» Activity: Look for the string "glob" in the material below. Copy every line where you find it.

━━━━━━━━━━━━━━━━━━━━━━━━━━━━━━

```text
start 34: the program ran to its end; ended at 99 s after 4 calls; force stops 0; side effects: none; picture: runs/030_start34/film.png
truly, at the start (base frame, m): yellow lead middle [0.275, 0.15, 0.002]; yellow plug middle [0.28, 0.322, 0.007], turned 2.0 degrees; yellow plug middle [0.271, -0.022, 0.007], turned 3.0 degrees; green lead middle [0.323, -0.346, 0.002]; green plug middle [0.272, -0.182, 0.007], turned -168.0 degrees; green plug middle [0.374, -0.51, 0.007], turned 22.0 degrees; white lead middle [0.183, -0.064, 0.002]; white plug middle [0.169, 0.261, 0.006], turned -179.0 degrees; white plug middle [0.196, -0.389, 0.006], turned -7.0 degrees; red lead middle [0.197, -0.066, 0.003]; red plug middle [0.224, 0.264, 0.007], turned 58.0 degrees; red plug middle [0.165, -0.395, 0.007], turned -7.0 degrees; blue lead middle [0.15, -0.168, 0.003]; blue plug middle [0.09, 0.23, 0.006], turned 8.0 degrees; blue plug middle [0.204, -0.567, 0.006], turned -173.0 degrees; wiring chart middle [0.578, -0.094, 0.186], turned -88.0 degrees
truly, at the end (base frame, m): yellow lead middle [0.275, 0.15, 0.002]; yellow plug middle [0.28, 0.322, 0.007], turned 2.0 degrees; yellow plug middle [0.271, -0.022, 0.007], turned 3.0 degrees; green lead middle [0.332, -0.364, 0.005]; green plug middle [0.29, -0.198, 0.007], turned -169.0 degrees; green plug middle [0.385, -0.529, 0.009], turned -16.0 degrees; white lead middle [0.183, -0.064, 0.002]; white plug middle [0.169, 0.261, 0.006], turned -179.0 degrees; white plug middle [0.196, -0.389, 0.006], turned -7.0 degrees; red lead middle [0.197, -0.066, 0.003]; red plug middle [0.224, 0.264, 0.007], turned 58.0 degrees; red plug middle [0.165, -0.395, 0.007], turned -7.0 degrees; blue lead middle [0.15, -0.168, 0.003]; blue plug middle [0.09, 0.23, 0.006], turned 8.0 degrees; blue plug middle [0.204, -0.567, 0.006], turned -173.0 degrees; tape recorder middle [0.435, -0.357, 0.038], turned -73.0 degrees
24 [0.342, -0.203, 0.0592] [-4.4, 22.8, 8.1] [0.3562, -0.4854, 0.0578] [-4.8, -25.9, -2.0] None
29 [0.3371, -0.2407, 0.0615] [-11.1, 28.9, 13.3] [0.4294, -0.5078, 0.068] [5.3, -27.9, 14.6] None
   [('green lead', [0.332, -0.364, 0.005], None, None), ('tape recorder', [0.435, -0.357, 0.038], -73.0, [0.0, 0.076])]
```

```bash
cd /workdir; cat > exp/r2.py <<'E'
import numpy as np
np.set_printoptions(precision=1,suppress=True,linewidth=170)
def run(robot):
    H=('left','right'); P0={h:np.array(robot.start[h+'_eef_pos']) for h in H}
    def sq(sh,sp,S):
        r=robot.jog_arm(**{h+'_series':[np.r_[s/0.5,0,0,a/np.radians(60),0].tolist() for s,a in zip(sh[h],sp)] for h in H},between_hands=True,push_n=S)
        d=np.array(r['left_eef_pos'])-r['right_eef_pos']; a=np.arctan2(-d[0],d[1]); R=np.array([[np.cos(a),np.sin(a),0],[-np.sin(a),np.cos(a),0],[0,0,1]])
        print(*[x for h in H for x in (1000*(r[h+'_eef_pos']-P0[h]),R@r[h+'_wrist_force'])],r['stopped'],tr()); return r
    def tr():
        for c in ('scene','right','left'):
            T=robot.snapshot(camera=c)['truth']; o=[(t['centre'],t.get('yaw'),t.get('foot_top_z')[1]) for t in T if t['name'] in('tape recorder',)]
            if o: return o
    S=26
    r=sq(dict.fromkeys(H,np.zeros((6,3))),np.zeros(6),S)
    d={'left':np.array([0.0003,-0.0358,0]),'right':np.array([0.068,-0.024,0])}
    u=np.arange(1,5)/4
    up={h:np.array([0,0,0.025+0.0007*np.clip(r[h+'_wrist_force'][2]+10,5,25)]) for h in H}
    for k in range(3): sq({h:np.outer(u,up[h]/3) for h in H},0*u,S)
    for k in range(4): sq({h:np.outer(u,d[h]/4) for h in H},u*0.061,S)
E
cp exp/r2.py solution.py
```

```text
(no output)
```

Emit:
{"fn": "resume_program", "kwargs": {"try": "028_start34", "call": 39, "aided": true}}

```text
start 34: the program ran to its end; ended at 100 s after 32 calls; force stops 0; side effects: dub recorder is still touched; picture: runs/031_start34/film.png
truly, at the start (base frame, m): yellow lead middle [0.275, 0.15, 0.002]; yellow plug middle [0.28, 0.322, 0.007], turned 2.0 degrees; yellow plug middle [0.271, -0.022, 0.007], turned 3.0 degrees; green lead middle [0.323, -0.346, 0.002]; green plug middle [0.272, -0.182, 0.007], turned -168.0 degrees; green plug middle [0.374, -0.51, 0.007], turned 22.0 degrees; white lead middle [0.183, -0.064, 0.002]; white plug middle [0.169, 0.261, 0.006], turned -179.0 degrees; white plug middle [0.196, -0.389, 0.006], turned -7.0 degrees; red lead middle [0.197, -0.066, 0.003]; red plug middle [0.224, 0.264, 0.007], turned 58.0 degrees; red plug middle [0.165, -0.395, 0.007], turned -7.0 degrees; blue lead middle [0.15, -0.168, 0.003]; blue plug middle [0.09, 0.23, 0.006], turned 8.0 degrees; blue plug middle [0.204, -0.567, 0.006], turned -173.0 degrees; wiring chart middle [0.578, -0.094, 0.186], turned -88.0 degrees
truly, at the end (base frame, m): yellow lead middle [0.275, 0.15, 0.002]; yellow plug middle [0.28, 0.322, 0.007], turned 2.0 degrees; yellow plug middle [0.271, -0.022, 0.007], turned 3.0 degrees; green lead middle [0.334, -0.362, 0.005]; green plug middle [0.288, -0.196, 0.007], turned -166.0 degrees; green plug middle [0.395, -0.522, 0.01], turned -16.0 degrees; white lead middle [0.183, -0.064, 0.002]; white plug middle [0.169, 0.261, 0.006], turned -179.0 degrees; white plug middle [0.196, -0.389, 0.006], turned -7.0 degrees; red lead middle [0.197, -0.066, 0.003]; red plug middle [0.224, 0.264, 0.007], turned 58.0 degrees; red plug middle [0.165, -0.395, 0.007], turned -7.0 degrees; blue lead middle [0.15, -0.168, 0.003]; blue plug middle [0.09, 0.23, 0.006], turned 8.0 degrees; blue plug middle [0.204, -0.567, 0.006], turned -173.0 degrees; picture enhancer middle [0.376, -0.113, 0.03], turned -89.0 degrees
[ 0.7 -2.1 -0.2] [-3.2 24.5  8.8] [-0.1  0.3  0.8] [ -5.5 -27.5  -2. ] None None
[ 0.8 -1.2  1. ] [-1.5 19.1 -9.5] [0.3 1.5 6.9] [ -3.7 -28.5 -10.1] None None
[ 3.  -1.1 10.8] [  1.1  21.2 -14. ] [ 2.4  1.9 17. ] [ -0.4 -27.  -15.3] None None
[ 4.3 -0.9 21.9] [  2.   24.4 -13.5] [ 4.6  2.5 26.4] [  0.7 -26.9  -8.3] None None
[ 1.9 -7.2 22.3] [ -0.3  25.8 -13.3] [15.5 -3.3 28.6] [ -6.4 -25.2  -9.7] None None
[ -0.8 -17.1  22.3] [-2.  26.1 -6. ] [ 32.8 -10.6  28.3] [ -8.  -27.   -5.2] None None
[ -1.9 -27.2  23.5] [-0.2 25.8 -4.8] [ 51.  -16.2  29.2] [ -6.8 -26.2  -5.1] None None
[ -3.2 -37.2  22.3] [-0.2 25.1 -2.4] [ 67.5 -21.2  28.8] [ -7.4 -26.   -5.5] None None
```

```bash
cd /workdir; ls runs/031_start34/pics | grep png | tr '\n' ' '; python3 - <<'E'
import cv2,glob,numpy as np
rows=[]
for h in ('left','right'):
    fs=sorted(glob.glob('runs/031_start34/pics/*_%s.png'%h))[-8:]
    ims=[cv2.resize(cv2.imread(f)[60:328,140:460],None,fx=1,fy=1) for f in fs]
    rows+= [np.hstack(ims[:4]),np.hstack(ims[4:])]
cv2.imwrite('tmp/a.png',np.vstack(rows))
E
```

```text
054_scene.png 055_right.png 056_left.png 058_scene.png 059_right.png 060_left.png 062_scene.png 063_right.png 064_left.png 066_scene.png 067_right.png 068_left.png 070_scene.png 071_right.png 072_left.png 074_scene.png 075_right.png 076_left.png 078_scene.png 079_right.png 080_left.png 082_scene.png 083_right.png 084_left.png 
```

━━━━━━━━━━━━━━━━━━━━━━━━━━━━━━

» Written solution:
import cv2,glob,numpy as np
    fs=sorted(glob.glob('runs/031_start34/pics/*_%s.png'%h))[-8:]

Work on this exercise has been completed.